ORÇAMENTO PARTICIPATIVO

O pioneirismo desta experiência foi feito na prefeitura de Porto Alegre no Brasil e o resultado foi de tal forma inovador que se tornou objecto de vários estudos sociológicos, serviu de base a muitos trabalhos académicos e Porto Alegre tornou-se até de local de visita de gestores públicos, professores universitários e sociólogos sobretudo dos países nórdicos, para apreciar as obras saídas da decisão popular.

Em Portugal o concelho que inicialmente mais se destacou terá sido por ventura o de Palmela, mas depois muitos outros sobretudo se lhe seguiram, já vi vários exemplos sobre esta experiência alguns até bastante caricatos.

Grosso modo o conceito de “orçamento participativo” obedece a uma auscultação da população a quando de elaboração do Orçamento Municipal, sobre a aplicação de uma determinada verba do orçamento decidida pelos munícipes. Ora muitas vezes essa verba anda em menos de 0,5%, do orçamento geral do município. Há vários modelos, mas o mais frequente é a criação de grupos de cidadãos que vão definindo o que deve ser feito com essa verba (por vezes escassos de 50 mil ou cem mil euros). Regra geral essa verba dá apenas para alguns abrigos passageiros em cada freguesia, algumas passadeiras, ou mais alguns contentores de lixo.

Às vezes, (e em Sesimbra já aconteceu) apesar da muita discussão sobre a prioridade para essas pequenas bem feitorias, a verba não chega a ser aplicada na totalidade, nesse ano.

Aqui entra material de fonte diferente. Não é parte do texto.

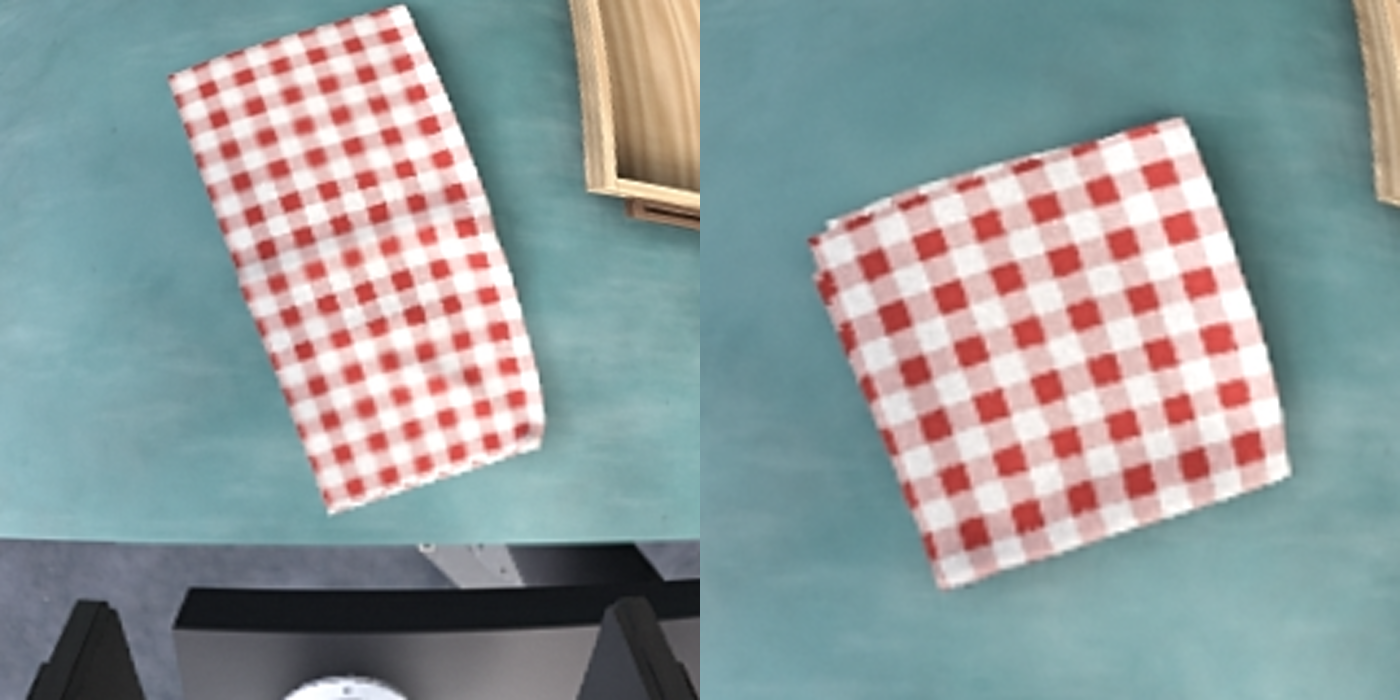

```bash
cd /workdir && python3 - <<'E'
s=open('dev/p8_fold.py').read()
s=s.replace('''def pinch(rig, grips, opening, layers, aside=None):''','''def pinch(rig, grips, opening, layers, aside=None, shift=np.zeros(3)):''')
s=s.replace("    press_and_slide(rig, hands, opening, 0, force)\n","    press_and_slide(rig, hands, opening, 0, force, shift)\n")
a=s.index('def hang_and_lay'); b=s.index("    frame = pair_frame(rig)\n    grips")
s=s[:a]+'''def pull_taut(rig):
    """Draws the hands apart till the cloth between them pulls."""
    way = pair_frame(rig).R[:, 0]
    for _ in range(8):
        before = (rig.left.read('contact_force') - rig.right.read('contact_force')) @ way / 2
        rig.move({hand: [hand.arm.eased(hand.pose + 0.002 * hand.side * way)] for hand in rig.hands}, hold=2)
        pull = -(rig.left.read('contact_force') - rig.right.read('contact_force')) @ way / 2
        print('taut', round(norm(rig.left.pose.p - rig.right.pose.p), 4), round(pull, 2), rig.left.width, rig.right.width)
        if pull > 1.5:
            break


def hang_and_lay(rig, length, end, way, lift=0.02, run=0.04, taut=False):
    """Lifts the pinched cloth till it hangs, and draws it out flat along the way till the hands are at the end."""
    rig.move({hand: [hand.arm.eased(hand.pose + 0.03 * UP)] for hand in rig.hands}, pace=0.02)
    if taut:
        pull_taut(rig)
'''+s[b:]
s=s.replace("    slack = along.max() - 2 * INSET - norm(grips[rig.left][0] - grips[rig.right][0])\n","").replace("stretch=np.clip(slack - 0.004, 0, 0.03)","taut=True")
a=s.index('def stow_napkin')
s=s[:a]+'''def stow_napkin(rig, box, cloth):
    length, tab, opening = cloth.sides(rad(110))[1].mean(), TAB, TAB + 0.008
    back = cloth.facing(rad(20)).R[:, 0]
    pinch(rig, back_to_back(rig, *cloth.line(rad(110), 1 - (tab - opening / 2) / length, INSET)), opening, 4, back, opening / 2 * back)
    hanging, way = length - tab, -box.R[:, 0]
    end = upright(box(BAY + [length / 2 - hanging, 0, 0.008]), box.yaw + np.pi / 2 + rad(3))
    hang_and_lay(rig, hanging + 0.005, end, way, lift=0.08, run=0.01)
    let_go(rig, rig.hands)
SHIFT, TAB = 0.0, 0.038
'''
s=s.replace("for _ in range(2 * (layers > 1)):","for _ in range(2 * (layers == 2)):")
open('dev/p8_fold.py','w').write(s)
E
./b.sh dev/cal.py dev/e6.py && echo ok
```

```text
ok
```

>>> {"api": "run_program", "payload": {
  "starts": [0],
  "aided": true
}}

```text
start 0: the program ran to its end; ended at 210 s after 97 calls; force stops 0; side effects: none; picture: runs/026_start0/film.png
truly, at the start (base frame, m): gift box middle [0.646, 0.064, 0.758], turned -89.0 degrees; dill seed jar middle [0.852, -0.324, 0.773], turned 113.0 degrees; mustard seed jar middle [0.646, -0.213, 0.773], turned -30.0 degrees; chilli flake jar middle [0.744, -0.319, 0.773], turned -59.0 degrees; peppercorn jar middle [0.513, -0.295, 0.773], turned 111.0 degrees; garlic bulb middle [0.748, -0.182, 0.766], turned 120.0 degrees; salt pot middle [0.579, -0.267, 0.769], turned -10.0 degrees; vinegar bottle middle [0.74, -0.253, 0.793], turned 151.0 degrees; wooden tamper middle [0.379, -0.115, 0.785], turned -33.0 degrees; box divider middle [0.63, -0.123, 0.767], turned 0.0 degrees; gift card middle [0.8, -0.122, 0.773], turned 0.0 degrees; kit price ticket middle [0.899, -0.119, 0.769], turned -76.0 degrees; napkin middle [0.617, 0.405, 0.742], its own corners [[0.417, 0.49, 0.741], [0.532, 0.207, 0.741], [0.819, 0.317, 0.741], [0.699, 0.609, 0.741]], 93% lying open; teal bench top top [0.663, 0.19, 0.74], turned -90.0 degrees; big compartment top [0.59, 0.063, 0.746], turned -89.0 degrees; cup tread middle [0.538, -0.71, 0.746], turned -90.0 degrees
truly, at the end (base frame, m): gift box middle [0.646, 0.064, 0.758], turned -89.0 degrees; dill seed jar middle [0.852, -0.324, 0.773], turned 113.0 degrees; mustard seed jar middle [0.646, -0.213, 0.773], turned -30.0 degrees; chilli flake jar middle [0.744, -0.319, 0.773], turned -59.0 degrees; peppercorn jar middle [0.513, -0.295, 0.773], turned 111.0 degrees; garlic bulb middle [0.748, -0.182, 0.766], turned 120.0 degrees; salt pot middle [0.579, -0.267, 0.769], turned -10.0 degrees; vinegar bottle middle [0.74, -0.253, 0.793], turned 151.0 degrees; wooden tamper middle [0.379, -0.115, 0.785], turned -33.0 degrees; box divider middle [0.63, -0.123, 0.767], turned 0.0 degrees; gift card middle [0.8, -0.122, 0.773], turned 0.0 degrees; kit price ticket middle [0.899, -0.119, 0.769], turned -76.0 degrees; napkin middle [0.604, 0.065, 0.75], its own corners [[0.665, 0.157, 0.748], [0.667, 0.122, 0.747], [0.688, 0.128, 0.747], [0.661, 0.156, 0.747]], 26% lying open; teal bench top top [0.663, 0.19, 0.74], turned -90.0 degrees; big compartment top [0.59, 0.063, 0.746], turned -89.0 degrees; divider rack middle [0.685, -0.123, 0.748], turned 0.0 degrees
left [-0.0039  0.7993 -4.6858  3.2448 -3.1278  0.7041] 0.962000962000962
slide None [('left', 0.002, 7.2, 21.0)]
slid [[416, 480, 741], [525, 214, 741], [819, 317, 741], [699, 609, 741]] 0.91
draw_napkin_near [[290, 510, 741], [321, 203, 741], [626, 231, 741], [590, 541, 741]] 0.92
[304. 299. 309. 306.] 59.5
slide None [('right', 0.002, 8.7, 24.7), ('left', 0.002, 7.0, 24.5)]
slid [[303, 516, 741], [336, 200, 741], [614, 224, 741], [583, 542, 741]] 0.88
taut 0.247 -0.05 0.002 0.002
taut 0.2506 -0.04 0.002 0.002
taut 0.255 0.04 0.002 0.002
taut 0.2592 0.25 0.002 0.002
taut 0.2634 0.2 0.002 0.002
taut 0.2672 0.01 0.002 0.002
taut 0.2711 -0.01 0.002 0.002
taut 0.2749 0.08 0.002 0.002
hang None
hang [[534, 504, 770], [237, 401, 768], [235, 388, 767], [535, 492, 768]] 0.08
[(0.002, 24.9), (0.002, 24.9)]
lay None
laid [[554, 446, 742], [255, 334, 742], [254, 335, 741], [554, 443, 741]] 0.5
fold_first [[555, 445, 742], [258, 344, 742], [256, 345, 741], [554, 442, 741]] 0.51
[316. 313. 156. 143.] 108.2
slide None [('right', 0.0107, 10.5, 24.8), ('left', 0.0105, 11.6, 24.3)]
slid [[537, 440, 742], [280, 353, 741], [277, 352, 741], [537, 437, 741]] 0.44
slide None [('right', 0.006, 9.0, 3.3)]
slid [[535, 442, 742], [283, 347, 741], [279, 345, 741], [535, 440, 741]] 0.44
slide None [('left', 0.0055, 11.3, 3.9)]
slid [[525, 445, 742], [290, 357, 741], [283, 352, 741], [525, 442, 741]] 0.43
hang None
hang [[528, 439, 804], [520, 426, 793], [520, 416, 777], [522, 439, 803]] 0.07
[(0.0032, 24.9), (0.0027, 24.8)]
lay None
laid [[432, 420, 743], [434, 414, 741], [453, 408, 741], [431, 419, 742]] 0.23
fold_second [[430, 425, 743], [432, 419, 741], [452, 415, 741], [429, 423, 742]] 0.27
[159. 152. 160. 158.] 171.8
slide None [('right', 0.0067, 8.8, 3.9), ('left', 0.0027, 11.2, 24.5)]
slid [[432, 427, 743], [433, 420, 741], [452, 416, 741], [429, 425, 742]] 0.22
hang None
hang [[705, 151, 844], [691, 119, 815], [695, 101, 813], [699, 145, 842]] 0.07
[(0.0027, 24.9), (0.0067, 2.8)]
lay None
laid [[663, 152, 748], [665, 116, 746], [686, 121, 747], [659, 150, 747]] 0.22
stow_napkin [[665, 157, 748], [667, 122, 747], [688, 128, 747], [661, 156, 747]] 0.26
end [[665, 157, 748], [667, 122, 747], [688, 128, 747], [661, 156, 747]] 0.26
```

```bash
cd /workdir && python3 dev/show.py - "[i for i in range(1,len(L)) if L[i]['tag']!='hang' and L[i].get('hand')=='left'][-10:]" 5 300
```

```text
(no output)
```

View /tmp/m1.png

Das reuniões e debates a população aponta normalmente um conjunto de carências, mas das quais a autarquia se defende dizendo que não são suas atribuições, ex: Serviços de Saúde, Escolas secundárias, Lojas do Cidadão, etc. Convertendo-se no entanto em bandeira para reivindicação ao Poder Central,

Ficam algumas dúvidas:

-Se em vez de se auscultar a população sobre o destino a dar a 0,5% do Orçamento. Orçamento Participativo não devia pressupor auscultar a população sobre o destino a dar a todo o orçamento?

-Por outro lado se para decidir sobre a prioridade de algumas passadeiras e abrigos de passageiros, a divisão de transito da autarquia, não tem meios técnicos mais avaliados para o fazer?

Claro que estas questões orçamentais são sempre complexas e os cidadãos não sabem qual a fatia do orça-mento que é gasta pela máquina administrativa, não são chamados a discutir a sua eficácia, bem como des-conhecem a percentagem que vai ser destinada à educação, ao desporto, à cultura, ao apoio social e às obras.

DEMOCRACIA E INTER-ACÇÃO

Uma intervenção de um sociólogo a que tive acesso recentemente referia que o poder local teve vários estados: A pré-história que foi o período a seguir ao 25 de Abril e que era o abastecimento de água, a cria-ção do saneamento e a construção de estradas; Depois a História que foi a construção de escolas, creches, espaços desportivos e culturais; e a Hera Moderna que vivemos agora e passa pela preocupação com questões ambientais e de estética -Jardins, espaços de lazer, requalificação urbana etc.

Eu acrescentaria que devíamos prosseguir a nossa Hera Moderna da comunicação e da inter-acção voltando ao inicio, no espírito da Constituição de 1976, que é aproximar o Estado dos cidadãos através do poder local, chamar as pessoas a participar através dos mecanismos já existentes e de outros que os autarcas podem criar como fonte inesgotável.